Page 28 of Hunger and Thirst


  From there on he said nothing either. She went directly into the lobby, him behind her. She turned and looked at him a moment. Her face was dead, utterly dead.

  “Goodbye,” she muttered suddenly and turned and walked quickly into the elevator.

  He walked out of the lobby and down the street. The city spun around him like a Coney Island ride.

  * * * *

  He waited a week.

  He lay on his bed and thought of her. He walked the streets and thought of her. The memory of that night with her grew and grew in his mind until it seemed to displace everything else.

  He wrote her a letter. Thinking as he wrote it, of another letter he’d written to Sally. A different kind of letter, years before. He stopped writing once and felt a sinking sensation as he realized fully all the years that were gone. And, for a moment, looked at the world with clear eyes and the room was seen and himself in it and he saw how frightening it was to live in an empty present.

  Then his particular grief came to the fore and he finished writing the letter.

  The very second he dropped it in the mailbox, he regretted it. The letter hadn’t said a thing really. And suddenly he knew he didn’t want to start it all over again, even though he thought that he loved her. He didn’t want to start again because he had spent days doing nothing, sleeping late, going to movies with his last money, pounding the streets, throwing rejected stories in a pile rather than sending them out again.

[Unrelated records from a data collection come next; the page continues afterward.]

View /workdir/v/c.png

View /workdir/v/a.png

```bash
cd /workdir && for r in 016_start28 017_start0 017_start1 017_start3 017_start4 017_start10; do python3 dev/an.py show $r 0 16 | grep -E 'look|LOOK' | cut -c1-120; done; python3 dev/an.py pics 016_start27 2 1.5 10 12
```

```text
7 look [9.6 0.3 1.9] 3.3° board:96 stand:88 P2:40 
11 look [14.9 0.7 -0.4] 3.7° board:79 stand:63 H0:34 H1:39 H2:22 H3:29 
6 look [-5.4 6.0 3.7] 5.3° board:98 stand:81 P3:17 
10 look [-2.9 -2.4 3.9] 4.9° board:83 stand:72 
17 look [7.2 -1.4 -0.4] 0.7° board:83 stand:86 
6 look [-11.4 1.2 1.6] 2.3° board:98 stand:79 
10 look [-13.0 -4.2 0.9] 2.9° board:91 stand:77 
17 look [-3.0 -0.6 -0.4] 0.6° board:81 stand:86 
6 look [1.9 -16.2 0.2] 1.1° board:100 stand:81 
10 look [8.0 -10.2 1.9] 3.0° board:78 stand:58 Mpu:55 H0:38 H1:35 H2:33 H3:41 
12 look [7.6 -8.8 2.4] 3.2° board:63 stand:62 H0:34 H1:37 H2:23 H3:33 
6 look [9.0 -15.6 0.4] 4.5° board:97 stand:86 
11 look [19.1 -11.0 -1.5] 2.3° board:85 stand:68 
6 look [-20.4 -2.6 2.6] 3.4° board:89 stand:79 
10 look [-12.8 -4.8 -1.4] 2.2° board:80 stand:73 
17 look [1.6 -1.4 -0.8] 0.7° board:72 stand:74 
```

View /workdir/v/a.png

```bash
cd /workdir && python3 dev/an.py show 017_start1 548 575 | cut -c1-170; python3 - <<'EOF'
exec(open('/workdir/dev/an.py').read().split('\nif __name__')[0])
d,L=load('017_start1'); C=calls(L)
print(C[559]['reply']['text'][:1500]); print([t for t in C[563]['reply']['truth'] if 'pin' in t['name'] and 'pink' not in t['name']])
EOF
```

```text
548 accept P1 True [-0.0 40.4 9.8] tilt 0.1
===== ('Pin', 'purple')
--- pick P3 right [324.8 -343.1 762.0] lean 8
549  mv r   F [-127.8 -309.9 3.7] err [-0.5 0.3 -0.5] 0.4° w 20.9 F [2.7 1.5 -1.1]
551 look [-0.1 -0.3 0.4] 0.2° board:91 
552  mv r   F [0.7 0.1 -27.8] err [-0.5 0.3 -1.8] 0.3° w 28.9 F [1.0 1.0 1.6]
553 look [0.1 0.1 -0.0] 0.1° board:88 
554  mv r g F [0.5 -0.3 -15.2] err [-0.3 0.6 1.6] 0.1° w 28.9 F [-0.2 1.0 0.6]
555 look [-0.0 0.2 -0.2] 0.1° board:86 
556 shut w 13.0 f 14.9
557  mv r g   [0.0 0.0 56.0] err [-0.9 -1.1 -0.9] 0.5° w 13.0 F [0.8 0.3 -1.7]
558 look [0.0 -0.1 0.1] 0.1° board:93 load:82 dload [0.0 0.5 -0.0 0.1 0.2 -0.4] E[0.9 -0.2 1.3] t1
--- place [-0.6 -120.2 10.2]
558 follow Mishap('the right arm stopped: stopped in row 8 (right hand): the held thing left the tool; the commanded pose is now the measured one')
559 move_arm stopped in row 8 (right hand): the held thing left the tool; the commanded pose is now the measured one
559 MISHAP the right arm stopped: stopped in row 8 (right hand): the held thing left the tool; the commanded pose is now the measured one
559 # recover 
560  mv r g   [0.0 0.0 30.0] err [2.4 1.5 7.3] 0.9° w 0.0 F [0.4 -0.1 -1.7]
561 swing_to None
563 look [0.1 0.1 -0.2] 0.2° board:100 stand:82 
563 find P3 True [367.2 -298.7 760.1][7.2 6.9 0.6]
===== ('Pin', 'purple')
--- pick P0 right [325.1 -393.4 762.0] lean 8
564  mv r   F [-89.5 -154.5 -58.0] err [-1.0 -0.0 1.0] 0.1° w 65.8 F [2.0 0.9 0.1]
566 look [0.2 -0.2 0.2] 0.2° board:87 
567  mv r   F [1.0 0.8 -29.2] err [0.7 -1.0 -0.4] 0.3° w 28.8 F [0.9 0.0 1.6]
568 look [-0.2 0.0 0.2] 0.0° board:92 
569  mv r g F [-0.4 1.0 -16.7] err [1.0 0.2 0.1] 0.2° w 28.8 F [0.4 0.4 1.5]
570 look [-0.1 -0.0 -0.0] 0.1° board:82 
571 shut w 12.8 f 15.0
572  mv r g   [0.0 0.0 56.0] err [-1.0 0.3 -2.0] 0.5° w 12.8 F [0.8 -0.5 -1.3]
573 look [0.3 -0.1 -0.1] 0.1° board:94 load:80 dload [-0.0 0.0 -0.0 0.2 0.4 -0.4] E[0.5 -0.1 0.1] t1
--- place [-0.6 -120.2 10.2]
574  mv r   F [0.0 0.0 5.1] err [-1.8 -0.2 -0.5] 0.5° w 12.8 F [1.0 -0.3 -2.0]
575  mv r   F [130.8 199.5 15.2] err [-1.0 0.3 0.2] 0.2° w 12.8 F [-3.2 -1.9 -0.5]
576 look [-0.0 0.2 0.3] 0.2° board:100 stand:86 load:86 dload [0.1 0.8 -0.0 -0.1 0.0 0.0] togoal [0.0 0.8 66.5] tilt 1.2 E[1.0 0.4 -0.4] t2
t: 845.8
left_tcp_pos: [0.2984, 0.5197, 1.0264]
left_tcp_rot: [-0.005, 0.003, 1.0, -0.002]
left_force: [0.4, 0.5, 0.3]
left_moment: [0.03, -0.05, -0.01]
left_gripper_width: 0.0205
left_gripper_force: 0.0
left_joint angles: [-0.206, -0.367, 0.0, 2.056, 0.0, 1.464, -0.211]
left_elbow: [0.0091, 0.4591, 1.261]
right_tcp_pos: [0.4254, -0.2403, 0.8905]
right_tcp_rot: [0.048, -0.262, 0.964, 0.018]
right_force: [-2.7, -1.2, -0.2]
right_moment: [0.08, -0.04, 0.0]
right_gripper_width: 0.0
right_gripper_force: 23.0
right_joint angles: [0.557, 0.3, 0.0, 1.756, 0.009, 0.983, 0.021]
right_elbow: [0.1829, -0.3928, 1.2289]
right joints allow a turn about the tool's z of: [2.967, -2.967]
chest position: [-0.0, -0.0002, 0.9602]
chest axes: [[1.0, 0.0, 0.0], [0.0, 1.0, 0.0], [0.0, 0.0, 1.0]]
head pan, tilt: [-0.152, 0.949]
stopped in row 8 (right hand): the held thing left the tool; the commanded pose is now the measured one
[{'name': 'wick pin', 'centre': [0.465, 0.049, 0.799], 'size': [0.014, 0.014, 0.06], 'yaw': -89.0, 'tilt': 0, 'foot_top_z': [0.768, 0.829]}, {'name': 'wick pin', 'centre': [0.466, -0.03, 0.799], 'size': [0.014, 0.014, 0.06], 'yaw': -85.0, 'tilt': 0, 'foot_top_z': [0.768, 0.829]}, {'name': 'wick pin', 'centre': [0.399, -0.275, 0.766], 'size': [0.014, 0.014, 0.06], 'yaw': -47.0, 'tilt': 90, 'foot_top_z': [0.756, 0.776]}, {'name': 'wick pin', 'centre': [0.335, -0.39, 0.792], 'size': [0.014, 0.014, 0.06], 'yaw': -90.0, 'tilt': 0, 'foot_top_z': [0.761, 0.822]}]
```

  He never wanted to see her again.

  He was at Lynn’s place three days after he’d sent the letter. Lynn was home from work, nursing an ingrown toe nail. He was stretched out on the couch, his leg hanging over the edge, the foot stuck in a pan of hot water.

  “What the hell are you moaning about?” he said, “She isn’t worth it. No girl is. And you know it.”

  “Ask the man who owns one,” Erick said, bitterly.

  “What do you want from me?” Lynn said, “Sympathy? I told you I don’t like her. I told you it would make you sick and it did. What can I do? Any girl that spends two years laying with another man and then starts acting fussy … well, to coin a phrase, fug her.”

  Erick was in the livingroom when the phone rang. Lynn had limped into the kitchen to make coffee. He came in with a disgusted look on his face.

  “Well, there she is,” he said, “I hope you’re satisfied. I should have followed my impulse to tell her you were dead.”

  Erick felt a sudden burning sensation in him. He jumped up, his heart beating rapidly. His hands were shaking as he picked up the phone.

  “Hello, Erick” she said.

  There was silence for a moment. “Did you … get my letter?” he asked.

  “Yes,” she said, “I got it this morning. I’ve been away for the weekend.”

  “Oh,” he said. “I wondered why you … didn’t get it before.”

  “I’ve been away.”

  “I … yes.”

  Silence.

  “Erick, could you come over to the hotel tonight?” she asked, “I’d like to talk to you about something.”

  “Tonight?”

  “Yes.”

  “What time?”

  “About nine thirty.”

  “Oh. All right. Shall I call your room?”

  “I’ll meet you down in the bar,” she said.

  He hung up and went back to the livingroom, breathing nervously. Lynn looked up from his book.

  “Well?” he asked, something threatening to break in his voice.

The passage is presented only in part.